Reported
Speech

Para Liana

Agradeci a ela por ter me trazido pra aquela tela que tinha sido um pouco bússola, um pouco correio, um pouco caderno, um pouco rádio, um pouco relógio, um pouco casa. Agradeci por juntar os recortes e pôr ordem e lógica no que outrora me fazia dividida confusa esquartejada.
Olhava pra aquelas imagens e não sabia.
Não sabia explicar exatamente a saudade daqueles nove meses de casa porque minha casa tinha virado uma tela cheia de recortes, assim eu disse. E, ao mesmo tempo, eu era aquela ali de fora, bem de carne osso, em carne viva, e ao mesmo tempo essa aqui de dentro, era aquela ali de dentro dela, das frases, daquela cor, da asa vermelha sempre escondida que ainda nem se entendia pois ainda aprendia a voar.
“Estou aqui dentro, mas quero pôr as asinhas de fora”, eu disse.

“Mais Tarde”, ele entrou na conversa e disse.
Sorri.
Depois chora-minguei. E disse que andava chorando de emoção com uma facilidade espantosa para eu mesma.

Será que iria me encontrar
mais tarde?
– perguntei.

“Eu quero”, disse em seguida.

Contei que recebemos a chegada do frio abaixo dos 10. Guardei minha asa e fui dormir.
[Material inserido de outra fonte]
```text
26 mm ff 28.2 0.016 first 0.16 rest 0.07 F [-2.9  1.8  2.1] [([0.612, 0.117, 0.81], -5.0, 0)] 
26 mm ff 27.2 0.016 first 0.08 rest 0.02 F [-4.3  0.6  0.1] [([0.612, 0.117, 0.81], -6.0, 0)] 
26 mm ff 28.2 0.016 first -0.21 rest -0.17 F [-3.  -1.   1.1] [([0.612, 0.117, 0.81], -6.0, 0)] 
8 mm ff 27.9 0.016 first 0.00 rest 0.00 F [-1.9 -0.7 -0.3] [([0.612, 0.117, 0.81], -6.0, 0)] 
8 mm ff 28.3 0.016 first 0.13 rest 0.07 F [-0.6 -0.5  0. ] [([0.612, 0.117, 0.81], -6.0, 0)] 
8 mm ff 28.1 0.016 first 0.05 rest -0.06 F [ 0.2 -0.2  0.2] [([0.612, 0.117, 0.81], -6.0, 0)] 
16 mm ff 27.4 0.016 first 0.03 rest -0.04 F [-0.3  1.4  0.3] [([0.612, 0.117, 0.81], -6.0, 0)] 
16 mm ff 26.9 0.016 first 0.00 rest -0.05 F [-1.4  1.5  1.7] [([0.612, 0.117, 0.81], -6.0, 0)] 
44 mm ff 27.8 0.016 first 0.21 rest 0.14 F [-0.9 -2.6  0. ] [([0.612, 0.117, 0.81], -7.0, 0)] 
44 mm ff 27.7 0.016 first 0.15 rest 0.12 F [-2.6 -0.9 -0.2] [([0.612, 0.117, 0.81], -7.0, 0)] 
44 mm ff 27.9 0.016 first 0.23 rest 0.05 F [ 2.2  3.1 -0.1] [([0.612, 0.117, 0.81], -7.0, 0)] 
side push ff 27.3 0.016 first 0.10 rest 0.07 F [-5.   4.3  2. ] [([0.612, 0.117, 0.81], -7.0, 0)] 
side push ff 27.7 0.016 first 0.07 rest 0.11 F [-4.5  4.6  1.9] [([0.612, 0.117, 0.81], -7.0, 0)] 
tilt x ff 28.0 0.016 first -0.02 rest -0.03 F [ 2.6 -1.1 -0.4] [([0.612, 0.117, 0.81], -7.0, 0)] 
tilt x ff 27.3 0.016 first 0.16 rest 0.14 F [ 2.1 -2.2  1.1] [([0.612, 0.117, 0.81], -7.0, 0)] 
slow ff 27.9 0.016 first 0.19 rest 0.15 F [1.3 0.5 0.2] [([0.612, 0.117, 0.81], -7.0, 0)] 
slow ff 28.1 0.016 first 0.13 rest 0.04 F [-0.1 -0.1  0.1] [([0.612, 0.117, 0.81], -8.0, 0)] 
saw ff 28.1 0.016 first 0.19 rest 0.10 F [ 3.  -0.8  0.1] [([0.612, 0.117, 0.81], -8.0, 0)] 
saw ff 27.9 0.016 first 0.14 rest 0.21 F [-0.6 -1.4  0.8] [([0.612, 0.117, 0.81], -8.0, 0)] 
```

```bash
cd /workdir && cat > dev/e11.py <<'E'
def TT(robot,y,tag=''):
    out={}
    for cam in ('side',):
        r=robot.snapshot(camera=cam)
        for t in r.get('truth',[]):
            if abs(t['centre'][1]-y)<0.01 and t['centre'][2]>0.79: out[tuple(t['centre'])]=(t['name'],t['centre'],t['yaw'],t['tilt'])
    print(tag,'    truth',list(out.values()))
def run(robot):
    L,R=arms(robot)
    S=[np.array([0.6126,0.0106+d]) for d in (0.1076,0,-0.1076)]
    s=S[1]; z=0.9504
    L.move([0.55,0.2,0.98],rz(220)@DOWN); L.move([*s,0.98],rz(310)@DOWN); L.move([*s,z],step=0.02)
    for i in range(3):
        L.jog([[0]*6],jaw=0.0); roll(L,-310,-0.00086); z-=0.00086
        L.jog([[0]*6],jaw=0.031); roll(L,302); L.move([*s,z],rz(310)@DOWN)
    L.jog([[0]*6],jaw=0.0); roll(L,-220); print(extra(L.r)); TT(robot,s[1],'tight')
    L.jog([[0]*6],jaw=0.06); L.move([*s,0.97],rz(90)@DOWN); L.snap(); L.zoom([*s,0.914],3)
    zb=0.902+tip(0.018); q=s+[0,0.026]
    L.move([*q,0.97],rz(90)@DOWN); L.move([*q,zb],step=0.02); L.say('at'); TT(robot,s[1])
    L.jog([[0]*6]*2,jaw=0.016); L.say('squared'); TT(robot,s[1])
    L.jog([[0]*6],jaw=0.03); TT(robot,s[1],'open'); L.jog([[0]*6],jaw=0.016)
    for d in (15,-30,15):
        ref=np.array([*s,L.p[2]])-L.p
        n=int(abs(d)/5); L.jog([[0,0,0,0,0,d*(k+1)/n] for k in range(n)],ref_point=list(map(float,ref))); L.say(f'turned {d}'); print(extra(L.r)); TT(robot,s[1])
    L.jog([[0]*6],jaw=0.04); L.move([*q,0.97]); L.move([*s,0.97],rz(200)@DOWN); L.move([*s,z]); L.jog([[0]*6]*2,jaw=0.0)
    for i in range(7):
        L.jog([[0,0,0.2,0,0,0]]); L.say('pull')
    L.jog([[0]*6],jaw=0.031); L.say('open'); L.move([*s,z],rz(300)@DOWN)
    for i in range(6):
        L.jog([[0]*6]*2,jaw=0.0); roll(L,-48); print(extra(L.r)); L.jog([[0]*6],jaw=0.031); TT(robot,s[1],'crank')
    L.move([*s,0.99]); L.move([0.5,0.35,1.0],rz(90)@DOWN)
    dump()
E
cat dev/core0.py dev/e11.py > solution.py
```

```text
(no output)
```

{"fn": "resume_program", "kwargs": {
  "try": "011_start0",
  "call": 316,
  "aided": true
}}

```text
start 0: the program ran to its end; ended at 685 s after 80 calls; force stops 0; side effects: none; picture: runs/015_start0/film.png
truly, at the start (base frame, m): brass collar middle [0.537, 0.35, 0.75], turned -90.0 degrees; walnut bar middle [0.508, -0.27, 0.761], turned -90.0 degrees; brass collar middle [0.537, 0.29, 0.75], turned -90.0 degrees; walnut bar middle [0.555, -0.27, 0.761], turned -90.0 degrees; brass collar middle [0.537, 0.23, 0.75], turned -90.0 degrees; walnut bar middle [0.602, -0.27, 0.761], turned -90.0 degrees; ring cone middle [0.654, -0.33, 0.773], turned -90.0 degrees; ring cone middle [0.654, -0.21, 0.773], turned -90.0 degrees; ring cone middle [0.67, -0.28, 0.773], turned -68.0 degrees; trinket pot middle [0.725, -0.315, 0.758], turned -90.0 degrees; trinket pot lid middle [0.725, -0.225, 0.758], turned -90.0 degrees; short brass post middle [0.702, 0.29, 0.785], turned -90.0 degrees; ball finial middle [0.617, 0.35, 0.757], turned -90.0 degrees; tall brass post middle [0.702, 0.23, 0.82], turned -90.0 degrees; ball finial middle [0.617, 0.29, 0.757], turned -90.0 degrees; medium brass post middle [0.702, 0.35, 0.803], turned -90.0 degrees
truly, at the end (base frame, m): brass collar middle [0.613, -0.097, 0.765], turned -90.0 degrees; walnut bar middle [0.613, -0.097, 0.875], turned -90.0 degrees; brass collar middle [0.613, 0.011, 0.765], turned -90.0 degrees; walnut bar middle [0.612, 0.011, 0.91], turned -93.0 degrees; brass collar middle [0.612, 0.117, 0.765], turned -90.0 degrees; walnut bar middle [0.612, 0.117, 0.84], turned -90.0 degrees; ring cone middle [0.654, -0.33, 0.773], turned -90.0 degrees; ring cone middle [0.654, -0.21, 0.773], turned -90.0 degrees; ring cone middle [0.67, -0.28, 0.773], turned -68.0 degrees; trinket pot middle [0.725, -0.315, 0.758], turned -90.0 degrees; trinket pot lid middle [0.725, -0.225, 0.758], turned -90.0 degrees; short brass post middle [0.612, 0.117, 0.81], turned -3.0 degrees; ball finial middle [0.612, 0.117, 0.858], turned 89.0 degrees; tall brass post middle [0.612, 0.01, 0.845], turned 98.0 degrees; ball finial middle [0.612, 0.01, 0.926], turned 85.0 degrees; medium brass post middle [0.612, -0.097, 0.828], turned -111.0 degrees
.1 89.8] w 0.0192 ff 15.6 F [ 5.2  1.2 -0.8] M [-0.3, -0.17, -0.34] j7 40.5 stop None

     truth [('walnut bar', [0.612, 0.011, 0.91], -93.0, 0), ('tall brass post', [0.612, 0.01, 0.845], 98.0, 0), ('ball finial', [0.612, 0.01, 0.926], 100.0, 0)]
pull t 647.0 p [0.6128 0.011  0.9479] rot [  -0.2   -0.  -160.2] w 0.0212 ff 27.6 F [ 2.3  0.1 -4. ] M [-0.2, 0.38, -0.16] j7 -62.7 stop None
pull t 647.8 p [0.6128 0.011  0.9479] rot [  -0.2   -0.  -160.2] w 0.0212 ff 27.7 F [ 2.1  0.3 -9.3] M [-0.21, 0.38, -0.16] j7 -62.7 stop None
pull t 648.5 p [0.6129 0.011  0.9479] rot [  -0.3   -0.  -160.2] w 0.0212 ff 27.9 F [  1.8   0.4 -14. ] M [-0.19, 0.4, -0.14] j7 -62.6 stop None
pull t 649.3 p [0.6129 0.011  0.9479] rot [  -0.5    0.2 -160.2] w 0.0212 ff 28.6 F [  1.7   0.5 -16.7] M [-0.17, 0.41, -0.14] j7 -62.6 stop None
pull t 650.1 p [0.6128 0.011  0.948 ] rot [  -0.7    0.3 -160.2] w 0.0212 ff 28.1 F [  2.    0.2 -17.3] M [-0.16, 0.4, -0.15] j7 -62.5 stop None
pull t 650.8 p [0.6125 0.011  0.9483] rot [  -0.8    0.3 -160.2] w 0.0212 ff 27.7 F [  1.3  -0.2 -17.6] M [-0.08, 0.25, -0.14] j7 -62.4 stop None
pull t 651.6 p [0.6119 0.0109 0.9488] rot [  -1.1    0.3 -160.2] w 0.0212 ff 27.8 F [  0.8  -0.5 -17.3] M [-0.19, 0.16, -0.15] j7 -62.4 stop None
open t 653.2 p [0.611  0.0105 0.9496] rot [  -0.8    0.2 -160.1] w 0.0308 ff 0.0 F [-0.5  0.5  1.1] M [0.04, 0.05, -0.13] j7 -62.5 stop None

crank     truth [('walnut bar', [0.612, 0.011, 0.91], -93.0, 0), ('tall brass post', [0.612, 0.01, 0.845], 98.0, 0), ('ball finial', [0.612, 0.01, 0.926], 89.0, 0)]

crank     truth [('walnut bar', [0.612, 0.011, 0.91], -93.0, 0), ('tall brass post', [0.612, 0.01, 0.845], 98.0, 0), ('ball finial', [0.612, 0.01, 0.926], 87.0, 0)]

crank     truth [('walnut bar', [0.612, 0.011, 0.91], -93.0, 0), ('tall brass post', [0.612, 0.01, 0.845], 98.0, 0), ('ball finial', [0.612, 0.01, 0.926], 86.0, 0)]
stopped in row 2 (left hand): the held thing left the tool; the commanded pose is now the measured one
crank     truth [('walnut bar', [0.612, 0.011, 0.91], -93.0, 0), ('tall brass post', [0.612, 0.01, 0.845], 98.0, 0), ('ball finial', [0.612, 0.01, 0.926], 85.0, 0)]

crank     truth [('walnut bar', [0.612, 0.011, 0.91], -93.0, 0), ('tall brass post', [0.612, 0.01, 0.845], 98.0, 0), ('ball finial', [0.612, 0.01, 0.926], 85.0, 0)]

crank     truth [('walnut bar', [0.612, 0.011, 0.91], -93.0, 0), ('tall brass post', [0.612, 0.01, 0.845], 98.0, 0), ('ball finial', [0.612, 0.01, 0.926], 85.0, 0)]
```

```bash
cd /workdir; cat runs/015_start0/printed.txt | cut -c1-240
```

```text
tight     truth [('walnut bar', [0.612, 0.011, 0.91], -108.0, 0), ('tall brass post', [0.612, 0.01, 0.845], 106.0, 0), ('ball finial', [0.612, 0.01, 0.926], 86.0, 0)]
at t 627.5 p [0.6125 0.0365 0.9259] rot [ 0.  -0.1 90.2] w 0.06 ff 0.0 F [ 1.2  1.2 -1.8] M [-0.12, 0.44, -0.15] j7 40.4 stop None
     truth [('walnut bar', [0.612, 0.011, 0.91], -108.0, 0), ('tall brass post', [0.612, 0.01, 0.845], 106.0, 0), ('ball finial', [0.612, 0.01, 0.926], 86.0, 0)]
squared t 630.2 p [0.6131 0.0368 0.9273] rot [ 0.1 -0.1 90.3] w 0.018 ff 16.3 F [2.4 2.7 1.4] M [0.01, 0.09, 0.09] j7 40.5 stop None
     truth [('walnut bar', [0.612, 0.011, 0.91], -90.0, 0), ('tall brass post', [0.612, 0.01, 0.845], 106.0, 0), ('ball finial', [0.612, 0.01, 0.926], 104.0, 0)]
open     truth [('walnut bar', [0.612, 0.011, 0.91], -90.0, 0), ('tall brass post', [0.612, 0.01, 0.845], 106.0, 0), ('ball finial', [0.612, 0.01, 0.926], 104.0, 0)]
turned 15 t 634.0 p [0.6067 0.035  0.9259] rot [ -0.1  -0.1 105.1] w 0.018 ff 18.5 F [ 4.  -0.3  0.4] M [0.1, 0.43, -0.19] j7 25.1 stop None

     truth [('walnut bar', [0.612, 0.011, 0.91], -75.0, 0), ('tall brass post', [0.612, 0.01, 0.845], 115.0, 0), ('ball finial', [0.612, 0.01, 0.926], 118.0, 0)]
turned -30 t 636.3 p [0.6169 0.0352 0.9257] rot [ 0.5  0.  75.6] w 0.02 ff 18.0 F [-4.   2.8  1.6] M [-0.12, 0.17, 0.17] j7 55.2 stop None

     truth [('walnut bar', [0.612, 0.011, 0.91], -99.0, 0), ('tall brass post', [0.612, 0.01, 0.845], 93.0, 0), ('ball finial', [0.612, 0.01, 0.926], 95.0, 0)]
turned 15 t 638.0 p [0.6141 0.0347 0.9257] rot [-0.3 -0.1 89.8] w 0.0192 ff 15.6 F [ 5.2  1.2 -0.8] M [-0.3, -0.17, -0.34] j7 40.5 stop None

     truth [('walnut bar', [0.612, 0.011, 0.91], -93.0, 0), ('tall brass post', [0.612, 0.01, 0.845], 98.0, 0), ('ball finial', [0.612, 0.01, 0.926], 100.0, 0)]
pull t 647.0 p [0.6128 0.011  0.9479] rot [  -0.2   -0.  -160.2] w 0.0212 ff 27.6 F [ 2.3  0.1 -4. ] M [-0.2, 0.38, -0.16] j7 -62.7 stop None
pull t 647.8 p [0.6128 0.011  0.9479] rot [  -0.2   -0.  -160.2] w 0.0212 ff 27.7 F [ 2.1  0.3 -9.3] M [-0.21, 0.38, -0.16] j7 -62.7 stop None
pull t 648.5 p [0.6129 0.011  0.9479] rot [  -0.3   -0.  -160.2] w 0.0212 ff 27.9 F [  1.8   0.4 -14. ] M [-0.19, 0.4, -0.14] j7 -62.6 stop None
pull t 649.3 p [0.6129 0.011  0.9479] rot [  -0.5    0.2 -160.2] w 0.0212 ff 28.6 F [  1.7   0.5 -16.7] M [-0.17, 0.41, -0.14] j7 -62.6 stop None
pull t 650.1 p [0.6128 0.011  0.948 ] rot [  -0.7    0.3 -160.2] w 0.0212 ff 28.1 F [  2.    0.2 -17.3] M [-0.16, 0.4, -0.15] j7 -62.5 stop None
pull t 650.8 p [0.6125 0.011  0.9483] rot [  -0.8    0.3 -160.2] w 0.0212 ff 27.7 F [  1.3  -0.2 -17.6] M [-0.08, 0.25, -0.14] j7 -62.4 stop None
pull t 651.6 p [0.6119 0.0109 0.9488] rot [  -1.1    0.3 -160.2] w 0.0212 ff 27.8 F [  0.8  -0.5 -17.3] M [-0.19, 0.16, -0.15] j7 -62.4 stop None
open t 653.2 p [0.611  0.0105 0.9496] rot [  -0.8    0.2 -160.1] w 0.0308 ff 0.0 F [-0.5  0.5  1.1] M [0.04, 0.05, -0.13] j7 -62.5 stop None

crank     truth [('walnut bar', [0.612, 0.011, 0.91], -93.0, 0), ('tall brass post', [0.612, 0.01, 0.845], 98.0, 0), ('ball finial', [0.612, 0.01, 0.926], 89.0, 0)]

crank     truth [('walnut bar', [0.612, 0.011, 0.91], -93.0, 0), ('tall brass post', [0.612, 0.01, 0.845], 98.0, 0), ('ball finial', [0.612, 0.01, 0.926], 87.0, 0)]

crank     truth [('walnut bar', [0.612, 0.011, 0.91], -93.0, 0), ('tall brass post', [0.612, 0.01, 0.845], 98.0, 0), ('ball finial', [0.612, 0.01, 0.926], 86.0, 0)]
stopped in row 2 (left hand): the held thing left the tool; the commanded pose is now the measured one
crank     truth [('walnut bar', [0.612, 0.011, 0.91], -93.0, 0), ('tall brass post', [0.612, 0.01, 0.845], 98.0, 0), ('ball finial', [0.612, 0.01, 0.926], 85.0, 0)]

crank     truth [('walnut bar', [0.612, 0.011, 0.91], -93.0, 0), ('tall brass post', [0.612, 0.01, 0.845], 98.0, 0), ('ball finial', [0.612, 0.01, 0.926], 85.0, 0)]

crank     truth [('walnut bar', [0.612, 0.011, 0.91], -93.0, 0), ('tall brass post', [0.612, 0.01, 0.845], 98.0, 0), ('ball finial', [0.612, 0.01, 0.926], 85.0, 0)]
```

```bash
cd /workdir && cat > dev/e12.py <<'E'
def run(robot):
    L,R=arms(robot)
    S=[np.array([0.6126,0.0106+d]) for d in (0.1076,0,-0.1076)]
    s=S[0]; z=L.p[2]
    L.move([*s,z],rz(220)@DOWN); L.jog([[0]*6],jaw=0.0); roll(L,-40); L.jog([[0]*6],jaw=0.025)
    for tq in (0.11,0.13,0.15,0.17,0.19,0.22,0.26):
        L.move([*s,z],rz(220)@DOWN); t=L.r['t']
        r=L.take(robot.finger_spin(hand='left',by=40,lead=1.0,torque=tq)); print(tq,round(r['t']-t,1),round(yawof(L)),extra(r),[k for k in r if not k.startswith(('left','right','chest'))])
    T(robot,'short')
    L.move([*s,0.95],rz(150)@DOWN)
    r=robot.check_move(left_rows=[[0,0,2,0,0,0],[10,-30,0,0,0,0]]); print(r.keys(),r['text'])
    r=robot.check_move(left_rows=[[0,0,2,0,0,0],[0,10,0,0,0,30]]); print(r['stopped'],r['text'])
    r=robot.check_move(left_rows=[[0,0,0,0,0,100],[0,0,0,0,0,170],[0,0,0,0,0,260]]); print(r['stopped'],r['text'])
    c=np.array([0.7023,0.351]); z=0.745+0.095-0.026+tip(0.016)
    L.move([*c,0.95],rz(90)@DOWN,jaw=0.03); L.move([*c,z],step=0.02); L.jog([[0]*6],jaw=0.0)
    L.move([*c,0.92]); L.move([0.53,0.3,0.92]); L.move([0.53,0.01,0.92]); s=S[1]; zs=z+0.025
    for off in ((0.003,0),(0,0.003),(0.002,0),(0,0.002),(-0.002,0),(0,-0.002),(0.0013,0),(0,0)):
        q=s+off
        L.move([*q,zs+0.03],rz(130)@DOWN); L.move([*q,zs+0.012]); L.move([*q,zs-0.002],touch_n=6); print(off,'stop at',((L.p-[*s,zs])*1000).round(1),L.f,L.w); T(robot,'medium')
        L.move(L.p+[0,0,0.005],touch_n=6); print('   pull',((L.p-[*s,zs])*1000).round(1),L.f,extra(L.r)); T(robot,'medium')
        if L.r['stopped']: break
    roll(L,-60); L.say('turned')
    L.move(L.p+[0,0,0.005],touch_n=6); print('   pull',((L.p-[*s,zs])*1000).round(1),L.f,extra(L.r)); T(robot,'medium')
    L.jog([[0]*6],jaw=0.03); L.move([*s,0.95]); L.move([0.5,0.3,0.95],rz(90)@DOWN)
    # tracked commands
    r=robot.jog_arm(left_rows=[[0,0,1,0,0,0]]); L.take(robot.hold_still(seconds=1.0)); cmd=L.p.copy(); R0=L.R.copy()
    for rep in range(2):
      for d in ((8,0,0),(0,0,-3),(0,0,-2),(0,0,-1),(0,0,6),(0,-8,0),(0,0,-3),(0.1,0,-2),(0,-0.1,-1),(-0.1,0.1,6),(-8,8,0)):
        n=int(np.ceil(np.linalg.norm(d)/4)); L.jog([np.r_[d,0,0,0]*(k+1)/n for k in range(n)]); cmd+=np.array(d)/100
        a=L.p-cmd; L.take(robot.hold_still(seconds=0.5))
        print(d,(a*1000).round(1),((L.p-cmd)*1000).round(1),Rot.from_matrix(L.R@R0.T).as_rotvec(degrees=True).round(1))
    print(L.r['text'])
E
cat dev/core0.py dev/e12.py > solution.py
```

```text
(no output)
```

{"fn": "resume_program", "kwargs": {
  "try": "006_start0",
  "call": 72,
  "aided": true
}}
Acordei e demorei um pouco até decidir exatamente com qual assunto começar, pois há muitos dias acumulava impressões e frases para enviá-la. Mandei dizer que naquela segunda-feira lhe enviara uma tentativa: qualquer coisa como uma tentativa de enviar-lhe meus dias pelo correio.
Contava da incerteza do código de endereçamento postal e receei um pouco que não chegasse no destino. Mas era só um receio passageiro, pois, eu disse, tinha deixado qualquer medo de destino pra lá. Eu dizia que me atinha às sensações só, sobretudo quando sentia o vento de liberdade tocar meu rosto enquanto olhava o horizonte de esquinas, completamente despreocupada com qualquer impressão causada ou deixada no rastro do caminho.
“É tão intenso que muitas vezes é um pequeno transe e um ligeiro gozo”, eu disse.

Demorava um pouco, mas não muito, pensando no que exatamente eu devia dizer e deixava os meus dedos correrem espontaneamente pelo teclado como resposta. Resposta, como eco pra sua voz ou um recheio pra seu oco.

Minha amiga, minha querida amiga amante, comecei
tudo se compõe e se decompõe mesmo?
Estou aqui do alto desse avião, olhando a neve lá embaixo deixando tudo muito branco, pensando nos ciclos da natureza, das nossas vidas, ouvindo paulinho e agorinha mesmo li sua carta entregue em mãos naquele outubro... depois de me ler no passado, te pergunto: tudo se compõe e se decompõe mesmo?
Para onde vão esses baldes de amor que enchemos nessa vida, Consumimos ou eles simplesmente se decompõem e viram adubo num jardim de silêncio?
Sou eu agora como os reflexos e reflexões dessa imagem, cheia de hesitação e coisa por dizer. Estou em trânsito e quero chegar no amor de novo, eu disse.
Te mando um mês, algumas semanas, um final e o início do que vou ser. Feliz 2009.

Cartão Postal: William Eggleston, "En route to New Orleans".